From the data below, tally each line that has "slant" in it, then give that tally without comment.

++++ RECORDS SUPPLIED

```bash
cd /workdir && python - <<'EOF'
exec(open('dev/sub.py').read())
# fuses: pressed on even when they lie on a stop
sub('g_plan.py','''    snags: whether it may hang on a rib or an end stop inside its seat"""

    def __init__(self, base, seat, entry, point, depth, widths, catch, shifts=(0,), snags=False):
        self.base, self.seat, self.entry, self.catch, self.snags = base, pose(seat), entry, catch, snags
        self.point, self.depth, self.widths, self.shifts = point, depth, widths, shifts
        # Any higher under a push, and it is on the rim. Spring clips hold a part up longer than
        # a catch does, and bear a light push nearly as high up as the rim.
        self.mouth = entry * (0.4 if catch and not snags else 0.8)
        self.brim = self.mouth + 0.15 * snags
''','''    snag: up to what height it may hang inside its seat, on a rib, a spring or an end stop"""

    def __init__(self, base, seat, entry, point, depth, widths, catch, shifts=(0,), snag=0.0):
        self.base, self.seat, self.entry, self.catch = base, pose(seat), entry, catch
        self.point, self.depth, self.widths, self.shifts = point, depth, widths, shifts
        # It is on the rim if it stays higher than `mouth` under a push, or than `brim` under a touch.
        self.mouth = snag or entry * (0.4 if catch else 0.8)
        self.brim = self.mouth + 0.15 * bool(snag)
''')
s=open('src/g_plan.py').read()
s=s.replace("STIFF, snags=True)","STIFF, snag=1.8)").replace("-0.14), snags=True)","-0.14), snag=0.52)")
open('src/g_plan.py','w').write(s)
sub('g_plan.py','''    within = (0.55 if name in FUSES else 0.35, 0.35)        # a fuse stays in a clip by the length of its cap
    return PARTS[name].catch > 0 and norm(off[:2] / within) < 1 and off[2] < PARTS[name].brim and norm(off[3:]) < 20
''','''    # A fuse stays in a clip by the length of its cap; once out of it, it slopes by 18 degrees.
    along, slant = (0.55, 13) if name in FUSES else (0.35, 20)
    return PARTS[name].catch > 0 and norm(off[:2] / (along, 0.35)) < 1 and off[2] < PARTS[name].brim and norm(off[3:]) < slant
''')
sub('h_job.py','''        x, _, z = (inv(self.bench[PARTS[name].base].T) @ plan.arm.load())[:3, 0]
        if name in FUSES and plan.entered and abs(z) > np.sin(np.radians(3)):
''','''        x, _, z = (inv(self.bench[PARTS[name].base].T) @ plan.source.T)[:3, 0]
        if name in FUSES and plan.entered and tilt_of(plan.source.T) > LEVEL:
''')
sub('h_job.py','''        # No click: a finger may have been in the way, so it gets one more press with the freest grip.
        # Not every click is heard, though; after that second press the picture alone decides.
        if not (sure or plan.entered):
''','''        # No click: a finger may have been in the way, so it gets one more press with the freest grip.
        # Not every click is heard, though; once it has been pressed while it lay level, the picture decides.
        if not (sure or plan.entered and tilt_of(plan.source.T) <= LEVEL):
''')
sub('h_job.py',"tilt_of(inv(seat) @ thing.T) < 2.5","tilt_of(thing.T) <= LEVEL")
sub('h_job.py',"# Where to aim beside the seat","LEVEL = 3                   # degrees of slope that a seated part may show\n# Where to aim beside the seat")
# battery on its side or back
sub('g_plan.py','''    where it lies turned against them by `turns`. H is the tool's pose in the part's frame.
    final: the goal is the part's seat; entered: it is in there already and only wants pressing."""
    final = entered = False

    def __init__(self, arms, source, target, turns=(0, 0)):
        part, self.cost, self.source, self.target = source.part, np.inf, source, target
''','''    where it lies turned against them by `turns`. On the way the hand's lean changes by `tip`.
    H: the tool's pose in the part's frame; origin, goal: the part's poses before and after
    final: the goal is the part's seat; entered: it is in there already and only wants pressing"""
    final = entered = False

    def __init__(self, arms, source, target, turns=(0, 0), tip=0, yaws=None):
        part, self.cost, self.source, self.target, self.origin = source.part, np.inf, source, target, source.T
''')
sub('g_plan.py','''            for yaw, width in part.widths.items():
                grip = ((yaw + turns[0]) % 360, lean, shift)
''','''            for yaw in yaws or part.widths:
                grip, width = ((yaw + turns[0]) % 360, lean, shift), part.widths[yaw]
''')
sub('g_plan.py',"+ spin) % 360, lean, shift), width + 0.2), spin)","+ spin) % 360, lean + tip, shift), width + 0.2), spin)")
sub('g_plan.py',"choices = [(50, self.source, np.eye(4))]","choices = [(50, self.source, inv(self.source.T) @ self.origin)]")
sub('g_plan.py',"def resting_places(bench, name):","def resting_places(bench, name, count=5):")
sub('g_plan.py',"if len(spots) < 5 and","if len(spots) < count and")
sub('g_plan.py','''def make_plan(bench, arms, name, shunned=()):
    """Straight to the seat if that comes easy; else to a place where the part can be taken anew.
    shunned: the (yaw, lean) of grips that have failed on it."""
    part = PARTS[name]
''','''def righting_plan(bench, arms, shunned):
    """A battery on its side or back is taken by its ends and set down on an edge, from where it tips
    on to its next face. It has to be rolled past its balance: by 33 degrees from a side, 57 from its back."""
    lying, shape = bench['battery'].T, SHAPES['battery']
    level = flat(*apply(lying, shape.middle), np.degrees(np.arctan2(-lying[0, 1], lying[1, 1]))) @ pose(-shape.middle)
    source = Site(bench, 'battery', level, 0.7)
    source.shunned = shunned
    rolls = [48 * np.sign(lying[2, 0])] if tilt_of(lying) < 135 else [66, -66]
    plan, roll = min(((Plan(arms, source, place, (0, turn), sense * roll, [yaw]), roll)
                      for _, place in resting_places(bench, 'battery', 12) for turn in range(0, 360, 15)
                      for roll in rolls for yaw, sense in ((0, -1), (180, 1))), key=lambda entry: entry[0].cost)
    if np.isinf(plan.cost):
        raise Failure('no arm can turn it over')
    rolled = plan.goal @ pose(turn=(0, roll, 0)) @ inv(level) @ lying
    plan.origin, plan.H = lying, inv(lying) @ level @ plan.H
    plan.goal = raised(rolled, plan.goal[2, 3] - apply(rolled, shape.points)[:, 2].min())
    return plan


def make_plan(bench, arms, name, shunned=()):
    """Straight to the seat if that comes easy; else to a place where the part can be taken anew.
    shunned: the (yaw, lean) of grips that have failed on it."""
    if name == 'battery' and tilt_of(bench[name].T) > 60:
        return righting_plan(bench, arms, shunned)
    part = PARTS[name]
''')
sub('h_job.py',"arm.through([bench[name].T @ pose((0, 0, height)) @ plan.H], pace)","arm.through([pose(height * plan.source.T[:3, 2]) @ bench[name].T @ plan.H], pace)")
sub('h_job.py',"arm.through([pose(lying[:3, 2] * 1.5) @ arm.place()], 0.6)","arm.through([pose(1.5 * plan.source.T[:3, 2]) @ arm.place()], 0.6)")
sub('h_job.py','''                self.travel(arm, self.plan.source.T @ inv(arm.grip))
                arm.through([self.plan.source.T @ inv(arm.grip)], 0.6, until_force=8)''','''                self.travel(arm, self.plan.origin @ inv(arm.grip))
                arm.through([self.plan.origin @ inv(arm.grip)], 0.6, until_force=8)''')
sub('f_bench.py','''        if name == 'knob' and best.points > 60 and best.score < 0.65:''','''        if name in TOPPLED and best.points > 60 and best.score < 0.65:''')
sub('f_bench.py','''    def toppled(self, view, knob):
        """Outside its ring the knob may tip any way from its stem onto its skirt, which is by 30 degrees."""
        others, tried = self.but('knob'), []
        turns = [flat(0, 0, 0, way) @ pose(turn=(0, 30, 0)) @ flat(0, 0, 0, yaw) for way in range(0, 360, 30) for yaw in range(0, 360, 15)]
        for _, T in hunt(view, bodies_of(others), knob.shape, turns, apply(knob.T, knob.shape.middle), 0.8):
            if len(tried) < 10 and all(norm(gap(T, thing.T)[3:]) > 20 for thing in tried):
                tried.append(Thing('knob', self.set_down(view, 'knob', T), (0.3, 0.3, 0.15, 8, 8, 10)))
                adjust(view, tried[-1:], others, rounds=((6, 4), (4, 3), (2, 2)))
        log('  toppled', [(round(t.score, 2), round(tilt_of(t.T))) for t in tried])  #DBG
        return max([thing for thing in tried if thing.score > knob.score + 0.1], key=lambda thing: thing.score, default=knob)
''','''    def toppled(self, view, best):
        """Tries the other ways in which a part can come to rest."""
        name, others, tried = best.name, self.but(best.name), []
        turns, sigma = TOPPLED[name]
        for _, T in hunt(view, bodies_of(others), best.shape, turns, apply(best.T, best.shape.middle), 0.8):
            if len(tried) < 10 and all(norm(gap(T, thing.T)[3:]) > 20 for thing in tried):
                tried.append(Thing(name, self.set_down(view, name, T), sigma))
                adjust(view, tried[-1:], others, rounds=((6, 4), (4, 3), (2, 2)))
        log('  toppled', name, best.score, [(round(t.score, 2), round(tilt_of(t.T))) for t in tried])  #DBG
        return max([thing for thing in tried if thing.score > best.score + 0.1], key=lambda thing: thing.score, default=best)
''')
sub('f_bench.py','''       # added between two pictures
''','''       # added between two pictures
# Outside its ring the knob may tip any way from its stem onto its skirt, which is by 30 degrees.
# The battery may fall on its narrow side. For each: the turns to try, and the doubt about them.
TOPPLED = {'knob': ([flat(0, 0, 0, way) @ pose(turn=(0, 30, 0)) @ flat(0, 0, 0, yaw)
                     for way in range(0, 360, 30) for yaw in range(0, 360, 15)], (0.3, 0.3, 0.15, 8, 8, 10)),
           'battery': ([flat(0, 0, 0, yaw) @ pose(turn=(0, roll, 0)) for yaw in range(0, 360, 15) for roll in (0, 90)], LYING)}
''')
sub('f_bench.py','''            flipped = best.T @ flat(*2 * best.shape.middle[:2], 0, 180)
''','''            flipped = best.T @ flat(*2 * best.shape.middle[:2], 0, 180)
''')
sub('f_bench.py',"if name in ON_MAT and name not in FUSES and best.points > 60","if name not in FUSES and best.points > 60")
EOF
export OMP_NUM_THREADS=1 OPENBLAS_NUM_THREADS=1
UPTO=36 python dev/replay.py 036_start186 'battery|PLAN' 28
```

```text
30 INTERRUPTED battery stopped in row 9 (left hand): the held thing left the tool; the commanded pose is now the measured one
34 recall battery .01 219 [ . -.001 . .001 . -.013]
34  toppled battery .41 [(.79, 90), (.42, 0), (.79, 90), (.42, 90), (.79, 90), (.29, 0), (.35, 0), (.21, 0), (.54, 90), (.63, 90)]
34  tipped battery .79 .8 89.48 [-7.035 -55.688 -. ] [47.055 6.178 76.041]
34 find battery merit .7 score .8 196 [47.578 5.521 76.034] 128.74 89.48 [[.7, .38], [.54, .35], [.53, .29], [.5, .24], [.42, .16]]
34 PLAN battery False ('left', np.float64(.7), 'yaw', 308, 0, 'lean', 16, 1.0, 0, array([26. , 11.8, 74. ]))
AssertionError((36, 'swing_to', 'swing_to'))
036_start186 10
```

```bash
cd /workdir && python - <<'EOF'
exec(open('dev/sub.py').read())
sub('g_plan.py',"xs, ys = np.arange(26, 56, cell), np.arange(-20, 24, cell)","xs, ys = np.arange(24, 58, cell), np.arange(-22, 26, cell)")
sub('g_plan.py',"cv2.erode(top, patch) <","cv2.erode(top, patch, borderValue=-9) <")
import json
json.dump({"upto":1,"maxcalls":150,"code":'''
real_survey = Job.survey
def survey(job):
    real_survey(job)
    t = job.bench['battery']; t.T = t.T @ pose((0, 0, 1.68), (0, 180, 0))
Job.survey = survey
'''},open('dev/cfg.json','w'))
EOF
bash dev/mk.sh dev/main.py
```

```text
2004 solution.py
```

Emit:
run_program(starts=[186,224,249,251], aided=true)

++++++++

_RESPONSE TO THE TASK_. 2